Extending the railway network is seen by Beijing as not only a short-term remedy to help steady economic growth, but a long-term strategy to bind the vast country into a single market.

Larry Hu, chief China economist with Macquarie Capital, said the blueprint reflects Beijing's intention to sustain domestic growth with infrastructure spending.

"China's economic growth has three pillars: exports, property and infrastructure investment," Hu said. "Exports can no longer be relied upon, and property speculation will be curbed, so infrastructure investment is the last pillar that shouldn't fall."

China's high-speed railway is a source of pride for the country, and it has tried to export its technology and expertise abroad, especially to countries taking part in the Belt and Road Initiative.

Xi's slogan of fuxing, or rejuvenation, has been used to name the next-generation bullet trains that are set to completely replace the Hexie series built under former president Hu Jintao.

While China's railway system is heavily indebted on the whole, some of the high-speed railway lines, including the one connecting Beijing and Shanghai, have already started seeing operating profits. This offers hope that China's high-speed railway lines can be financially sustainable as long as there is enough market demand.

Under the new blueprint, all towns with at least 200,000 residents will be connected to the railway system by 2035, while every city with more than half a million residents will have access to high-speed railway lines.

Even China's most remote cities, such as Kashgar in Xinjiang province and Shigatse in Tibet, will be linked with high-speed railway services by 2035 if the plan is strictly applied.

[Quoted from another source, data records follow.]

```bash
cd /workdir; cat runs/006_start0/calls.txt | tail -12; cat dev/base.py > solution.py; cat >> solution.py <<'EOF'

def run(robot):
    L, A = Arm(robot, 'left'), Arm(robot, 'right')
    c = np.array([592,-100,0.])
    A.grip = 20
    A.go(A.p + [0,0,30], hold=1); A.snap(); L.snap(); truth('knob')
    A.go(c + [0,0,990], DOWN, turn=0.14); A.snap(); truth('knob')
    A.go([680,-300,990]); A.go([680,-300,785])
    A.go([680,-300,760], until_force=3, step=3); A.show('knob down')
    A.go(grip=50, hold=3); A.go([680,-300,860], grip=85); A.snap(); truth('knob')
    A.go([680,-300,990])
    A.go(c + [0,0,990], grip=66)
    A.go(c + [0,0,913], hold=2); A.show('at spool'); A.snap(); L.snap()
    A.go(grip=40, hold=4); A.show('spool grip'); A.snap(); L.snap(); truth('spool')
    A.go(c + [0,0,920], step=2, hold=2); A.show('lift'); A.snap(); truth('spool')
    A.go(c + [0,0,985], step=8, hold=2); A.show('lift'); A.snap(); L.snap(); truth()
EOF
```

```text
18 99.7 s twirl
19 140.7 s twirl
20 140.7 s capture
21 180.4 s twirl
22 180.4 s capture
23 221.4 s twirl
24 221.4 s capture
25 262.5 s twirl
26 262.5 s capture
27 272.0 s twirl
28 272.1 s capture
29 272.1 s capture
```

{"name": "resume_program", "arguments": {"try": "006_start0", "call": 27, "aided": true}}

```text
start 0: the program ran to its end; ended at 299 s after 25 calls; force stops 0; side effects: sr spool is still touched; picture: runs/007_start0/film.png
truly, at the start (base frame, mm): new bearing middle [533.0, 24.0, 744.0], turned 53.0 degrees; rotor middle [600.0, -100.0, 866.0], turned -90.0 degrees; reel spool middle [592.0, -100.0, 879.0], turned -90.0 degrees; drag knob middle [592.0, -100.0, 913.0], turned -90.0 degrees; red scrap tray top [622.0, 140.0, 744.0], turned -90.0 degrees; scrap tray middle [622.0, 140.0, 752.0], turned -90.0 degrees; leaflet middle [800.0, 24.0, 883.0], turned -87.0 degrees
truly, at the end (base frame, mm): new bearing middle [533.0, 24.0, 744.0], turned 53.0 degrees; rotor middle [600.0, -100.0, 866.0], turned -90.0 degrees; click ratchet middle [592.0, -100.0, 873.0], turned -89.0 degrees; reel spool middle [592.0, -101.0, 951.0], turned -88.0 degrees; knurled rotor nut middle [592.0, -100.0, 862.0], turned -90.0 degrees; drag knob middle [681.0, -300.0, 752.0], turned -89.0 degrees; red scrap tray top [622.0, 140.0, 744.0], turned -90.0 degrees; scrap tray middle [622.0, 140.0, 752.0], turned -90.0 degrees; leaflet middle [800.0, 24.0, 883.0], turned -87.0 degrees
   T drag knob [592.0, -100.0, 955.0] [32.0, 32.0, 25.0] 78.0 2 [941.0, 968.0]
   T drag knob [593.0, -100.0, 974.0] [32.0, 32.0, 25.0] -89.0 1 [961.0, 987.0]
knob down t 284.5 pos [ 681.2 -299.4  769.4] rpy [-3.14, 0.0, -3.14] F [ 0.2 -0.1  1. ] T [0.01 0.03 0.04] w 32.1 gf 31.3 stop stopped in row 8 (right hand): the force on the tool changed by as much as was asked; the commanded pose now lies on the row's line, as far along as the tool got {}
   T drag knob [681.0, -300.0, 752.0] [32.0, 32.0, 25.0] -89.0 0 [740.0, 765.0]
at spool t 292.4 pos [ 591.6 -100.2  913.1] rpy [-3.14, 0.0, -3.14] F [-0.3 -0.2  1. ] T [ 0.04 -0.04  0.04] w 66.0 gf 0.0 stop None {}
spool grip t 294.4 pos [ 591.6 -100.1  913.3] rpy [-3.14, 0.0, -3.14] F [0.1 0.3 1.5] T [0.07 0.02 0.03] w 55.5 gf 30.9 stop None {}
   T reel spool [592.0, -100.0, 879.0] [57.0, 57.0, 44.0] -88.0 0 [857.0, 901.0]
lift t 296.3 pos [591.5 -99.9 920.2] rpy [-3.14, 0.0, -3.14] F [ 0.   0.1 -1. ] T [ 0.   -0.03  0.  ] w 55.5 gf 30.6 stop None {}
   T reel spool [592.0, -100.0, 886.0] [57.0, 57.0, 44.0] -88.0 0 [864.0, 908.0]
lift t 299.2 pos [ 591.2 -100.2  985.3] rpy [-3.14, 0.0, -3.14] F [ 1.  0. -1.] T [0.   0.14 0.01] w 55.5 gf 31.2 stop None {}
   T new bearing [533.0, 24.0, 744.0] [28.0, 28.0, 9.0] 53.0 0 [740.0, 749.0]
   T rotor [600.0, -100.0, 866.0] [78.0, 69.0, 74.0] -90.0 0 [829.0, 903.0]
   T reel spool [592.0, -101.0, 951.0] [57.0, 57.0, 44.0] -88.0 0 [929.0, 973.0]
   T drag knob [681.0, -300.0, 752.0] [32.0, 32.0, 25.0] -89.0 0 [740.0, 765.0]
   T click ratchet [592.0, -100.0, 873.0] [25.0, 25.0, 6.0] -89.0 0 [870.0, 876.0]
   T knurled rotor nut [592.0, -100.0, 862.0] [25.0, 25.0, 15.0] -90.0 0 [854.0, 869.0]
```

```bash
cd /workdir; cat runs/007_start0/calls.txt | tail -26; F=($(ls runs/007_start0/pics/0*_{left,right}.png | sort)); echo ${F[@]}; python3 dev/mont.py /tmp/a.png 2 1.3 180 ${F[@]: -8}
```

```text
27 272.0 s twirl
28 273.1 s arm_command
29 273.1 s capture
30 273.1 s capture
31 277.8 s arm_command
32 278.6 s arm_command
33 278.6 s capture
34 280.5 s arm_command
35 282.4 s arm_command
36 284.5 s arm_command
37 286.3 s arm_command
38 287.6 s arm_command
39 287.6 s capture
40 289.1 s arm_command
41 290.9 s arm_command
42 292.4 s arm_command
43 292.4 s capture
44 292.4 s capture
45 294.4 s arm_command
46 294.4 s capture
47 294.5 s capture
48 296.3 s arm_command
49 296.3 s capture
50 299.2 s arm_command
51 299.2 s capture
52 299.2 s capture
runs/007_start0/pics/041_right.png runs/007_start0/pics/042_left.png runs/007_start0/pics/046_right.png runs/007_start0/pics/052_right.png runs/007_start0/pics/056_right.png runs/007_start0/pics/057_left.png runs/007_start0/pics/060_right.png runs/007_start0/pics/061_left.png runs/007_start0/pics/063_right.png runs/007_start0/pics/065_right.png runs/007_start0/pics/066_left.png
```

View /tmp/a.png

Shen Jianguang, a veteran Chinese economist who now works for JD Digits, a subsidiary of e-commerce giant, said the 2035 railway plan will serve China well when there are multiple urban centres across the country.

"If we look at the domestic migration in recent years, we can see a clear trend that migrant workers from central and western regions are more willing to take jobs in nearby cities instead of flocking to the coastal areas," Shen said. "If you look at places such as Xi'an and Lanzhou, these western cities are emerging as regional economic hubs.

"It is a blueprint for 2035, when China will be much richer and more prosperous than today. It makes sense to connect every city with half a million people into the high-speed railway network - Frankfurt became the economic heart of Germany when its population was about half a million."

China Railway Group said the country will deploy a range of critical and core technology by 2035, including special materials for tracks, and intelligent operating systems in trains.